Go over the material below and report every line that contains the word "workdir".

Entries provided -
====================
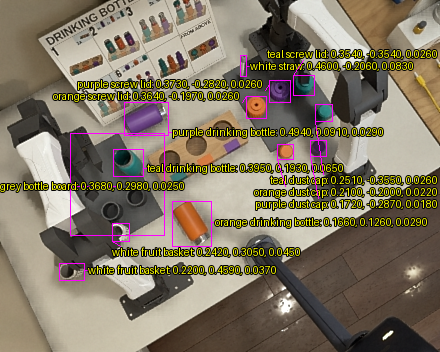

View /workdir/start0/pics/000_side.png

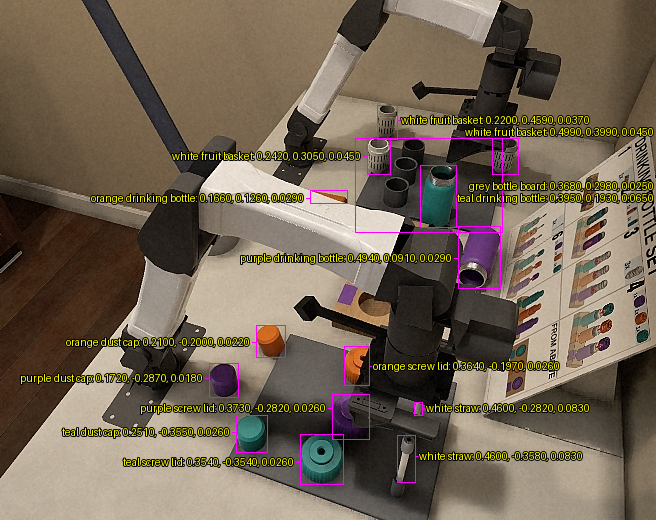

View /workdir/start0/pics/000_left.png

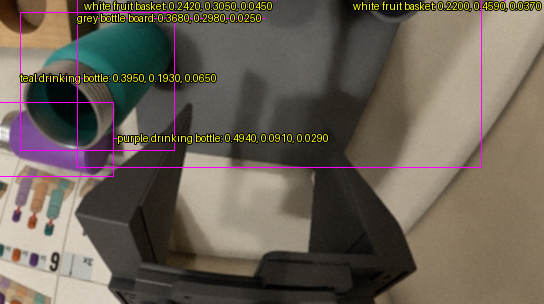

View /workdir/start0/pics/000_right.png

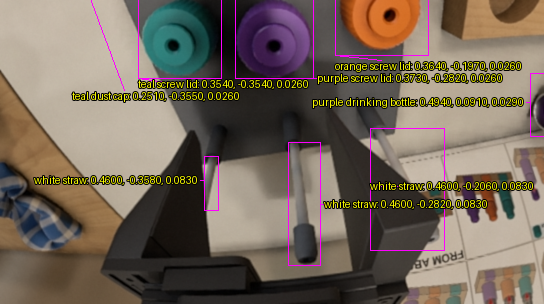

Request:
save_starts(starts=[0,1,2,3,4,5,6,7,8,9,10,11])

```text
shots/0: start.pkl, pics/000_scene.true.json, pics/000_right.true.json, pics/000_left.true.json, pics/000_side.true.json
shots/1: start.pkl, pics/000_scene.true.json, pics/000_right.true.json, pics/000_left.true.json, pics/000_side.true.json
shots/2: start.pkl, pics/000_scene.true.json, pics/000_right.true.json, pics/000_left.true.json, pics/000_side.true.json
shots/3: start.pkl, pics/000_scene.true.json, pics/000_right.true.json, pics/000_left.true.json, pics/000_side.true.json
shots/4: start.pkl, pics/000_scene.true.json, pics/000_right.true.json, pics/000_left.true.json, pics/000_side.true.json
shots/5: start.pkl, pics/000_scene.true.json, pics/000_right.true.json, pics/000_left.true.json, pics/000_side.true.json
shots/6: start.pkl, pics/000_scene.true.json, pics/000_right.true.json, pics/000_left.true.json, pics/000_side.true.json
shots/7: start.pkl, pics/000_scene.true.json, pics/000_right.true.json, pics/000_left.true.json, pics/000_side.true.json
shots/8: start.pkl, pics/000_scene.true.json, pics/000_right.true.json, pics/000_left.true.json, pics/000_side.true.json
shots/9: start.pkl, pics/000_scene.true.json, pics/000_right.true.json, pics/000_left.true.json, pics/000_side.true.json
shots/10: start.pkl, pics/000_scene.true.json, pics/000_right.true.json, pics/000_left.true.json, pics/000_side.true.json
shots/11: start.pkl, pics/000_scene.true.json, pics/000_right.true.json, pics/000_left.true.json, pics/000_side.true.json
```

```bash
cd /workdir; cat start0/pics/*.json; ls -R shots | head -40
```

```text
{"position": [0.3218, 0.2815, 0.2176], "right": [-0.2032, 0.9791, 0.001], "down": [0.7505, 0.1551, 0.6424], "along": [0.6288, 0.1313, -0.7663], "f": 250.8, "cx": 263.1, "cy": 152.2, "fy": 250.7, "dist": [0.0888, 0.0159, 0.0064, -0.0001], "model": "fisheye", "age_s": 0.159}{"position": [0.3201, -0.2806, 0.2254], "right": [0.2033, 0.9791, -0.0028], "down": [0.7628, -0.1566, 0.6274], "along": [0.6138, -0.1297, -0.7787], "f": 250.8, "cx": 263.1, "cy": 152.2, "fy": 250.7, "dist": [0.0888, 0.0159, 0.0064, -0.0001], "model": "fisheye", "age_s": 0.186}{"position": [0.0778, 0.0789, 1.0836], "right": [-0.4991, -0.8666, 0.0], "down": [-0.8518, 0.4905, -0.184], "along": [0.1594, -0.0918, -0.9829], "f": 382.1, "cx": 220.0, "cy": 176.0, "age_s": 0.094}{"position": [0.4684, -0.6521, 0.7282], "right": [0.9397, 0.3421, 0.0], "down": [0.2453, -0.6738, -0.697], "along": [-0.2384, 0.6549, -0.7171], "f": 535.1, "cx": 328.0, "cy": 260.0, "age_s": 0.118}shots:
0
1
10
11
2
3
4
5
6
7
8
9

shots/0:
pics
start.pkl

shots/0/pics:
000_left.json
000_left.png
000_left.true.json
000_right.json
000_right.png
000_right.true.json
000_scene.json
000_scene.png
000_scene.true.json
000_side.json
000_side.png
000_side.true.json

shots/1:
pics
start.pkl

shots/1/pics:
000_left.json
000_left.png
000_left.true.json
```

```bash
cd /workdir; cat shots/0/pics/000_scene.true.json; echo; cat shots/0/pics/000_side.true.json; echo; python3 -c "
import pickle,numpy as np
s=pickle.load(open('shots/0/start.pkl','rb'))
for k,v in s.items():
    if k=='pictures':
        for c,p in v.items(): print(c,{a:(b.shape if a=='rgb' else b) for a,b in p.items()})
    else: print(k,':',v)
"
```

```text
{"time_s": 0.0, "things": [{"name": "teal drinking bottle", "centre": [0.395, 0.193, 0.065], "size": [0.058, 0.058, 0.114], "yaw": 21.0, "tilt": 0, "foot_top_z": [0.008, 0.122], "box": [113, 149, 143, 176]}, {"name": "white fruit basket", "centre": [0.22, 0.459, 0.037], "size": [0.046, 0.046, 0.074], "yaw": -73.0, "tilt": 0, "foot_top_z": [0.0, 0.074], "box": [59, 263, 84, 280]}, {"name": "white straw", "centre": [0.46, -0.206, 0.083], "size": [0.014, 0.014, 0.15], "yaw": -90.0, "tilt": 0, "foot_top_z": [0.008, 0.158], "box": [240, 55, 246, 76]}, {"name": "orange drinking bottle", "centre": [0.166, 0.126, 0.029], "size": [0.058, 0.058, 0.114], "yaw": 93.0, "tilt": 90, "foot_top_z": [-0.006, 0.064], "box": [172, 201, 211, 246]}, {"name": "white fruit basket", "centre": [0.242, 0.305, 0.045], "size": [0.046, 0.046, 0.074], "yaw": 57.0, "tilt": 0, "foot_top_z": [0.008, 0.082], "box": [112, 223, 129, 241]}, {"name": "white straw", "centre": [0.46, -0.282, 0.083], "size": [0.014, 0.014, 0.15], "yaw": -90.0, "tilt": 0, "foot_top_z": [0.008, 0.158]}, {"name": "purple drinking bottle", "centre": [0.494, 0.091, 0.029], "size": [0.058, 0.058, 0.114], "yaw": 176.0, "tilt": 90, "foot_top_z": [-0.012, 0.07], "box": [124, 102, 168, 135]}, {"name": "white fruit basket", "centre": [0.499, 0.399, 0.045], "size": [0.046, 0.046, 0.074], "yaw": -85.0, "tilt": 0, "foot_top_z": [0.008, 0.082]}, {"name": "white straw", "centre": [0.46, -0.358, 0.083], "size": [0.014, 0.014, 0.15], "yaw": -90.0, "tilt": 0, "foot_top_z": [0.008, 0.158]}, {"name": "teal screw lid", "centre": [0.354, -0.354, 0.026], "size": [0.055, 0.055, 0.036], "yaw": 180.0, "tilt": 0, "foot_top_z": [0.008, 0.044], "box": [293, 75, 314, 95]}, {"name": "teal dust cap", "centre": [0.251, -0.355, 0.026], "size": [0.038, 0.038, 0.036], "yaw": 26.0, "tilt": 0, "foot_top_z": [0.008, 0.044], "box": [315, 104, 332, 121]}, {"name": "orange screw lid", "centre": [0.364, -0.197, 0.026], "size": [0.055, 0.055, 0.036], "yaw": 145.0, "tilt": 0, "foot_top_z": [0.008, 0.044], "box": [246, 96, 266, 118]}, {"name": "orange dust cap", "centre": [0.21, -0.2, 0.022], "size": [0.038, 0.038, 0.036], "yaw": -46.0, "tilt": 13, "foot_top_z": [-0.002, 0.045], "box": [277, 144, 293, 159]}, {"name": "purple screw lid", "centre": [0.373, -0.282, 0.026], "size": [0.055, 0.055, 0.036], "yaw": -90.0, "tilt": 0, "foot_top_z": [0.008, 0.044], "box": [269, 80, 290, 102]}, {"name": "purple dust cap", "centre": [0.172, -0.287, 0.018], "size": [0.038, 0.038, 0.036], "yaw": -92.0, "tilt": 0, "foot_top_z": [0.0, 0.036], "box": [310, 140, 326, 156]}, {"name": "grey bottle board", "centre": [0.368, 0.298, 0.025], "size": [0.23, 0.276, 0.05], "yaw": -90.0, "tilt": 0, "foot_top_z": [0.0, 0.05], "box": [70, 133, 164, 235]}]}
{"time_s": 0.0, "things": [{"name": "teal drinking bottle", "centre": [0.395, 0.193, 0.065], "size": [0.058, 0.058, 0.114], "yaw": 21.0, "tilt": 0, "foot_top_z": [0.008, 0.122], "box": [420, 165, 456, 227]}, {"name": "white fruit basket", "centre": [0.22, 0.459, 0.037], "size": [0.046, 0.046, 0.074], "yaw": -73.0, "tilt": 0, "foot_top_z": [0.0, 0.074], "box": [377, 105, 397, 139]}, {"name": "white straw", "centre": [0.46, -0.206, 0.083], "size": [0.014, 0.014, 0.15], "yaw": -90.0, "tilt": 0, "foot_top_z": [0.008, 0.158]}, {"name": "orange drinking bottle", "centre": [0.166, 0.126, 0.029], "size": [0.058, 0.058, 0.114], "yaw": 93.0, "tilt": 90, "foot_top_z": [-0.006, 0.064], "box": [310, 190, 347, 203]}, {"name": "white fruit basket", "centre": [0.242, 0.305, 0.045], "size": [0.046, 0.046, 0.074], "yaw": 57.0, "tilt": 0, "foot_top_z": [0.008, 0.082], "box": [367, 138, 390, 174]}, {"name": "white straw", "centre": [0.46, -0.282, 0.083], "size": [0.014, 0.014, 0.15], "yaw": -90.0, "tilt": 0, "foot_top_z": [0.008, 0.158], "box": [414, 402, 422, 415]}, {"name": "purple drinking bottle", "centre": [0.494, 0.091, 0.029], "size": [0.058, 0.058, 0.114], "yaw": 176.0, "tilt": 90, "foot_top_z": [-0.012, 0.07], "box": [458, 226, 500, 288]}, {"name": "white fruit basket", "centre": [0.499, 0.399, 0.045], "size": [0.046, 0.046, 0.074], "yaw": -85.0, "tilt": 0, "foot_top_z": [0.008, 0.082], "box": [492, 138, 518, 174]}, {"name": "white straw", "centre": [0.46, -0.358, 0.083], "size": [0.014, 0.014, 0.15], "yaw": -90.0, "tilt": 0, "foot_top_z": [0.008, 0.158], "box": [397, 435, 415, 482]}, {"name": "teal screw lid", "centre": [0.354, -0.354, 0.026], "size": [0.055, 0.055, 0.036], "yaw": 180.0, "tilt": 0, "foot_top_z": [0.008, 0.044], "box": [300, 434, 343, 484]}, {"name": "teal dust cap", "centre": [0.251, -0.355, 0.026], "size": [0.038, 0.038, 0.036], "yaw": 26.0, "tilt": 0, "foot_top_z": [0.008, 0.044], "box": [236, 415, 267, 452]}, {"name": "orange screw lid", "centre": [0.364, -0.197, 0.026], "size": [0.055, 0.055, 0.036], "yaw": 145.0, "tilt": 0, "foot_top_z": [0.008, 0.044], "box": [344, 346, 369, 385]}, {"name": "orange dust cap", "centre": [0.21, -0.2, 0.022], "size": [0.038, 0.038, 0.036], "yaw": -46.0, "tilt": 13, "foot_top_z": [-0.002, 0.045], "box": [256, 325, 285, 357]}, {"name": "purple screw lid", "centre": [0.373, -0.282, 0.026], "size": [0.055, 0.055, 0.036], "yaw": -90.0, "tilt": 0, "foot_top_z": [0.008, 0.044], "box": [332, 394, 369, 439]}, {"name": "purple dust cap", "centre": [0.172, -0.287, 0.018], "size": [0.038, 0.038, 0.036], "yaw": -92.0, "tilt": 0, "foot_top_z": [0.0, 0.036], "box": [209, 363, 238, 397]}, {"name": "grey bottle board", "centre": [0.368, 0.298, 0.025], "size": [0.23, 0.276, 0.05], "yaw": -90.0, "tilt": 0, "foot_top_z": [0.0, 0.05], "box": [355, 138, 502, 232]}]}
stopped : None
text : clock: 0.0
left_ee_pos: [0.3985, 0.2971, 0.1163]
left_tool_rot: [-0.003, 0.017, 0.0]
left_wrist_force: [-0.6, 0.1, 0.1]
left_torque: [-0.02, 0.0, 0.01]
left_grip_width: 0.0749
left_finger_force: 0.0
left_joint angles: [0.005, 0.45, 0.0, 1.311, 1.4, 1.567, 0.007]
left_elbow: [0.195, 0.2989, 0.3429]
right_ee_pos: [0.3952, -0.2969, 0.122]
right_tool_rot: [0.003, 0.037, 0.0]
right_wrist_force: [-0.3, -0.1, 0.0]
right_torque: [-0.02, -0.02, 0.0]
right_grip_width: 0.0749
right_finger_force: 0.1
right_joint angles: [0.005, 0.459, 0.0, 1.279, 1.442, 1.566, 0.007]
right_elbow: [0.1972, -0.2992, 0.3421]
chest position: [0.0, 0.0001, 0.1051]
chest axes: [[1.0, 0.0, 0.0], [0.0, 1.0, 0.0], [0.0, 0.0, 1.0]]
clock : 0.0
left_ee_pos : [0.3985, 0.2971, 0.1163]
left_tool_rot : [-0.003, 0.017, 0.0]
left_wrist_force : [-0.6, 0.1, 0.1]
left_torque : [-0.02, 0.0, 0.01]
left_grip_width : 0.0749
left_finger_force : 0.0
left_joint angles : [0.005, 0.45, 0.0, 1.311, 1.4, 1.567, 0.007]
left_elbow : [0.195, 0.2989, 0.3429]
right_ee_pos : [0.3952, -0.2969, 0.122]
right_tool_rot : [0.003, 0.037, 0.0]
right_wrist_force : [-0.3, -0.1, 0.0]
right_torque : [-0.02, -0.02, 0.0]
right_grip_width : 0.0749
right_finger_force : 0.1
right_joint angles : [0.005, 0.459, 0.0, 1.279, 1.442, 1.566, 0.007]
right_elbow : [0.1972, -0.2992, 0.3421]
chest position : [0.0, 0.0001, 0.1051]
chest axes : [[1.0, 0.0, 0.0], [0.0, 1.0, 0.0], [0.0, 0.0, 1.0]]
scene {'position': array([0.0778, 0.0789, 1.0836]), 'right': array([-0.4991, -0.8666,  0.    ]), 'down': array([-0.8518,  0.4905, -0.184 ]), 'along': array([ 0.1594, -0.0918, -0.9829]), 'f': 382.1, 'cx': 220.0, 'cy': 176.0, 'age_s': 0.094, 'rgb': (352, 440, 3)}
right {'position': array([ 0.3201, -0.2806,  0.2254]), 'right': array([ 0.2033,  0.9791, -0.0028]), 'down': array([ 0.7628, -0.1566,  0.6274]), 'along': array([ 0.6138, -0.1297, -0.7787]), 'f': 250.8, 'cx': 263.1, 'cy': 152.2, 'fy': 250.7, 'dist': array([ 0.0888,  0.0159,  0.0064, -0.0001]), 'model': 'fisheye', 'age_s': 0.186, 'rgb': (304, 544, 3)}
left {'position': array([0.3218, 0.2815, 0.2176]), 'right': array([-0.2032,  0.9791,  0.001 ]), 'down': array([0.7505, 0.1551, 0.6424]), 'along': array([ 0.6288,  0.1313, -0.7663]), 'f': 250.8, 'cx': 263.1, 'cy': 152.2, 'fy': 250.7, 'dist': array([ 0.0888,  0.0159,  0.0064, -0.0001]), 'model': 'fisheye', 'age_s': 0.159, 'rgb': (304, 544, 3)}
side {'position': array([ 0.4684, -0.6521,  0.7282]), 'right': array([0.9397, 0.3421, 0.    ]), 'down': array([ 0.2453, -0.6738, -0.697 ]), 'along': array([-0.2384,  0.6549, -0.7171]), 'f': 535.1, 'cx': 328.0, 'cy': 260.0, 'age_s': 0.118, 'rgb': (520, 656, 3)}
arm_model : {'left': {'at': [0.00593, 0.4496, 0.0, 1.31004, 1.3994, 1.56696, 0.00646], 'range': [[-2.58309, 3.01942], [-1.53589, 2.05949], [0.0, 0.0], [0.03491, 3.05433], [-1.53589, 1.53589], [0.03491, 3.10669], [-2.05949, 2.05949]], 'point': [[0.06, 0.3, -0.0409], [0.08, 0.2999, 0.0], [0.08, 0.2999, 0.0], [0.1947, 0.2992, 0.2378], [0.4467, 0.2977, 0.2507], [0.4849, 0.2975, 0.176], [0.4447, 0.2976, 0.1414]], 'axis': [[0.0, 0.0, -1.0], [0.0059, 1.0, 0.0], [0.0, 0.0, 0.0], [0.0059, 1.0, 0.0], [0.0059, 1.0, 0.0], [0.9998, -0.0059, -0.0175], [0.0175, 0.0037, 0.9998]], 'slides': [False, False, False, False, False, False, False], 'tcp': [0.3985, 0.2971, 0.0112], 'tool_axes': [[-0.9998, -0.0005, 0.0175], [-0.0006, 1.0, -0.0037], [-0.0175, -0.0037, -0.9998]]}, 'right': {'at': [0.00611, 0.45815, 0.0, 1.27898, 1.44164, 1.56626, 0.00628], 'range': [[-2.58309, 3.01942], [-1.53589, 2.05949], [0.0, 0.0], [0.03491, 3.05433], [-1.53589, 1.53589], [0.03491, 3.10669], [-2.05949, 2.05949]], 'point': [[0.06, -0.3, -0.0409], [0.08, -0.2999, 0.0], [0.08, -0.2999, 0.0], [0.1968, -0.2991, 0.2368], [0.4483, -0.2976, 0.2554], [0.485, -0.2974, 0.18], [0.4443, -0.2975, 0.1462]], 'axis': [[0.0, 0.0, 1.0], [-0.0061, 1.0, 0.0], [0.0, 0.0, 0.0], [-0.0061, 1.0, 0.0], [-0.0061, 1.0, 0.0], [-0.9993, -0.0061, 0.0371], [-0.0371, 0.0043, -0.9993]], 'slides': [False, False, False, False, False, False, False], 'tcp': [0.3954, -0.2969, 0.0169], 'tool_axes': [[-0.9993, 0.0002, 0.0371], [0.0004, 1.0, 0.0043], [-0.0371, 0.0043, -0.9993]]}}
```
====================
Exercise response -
View /workdir/start0/pics/000_side.png
View /workdir/start0/pics/000_left.png
View /workdir/start0/pics/000_right.png
cd /workdir; cat start0/pics/*.json; ls -R shots | head -40
cd /workdir; cat shots/0/pics/000_scene.true.json; echo; cat shots/0/pics/000_side.true.json; echo; python3 -c "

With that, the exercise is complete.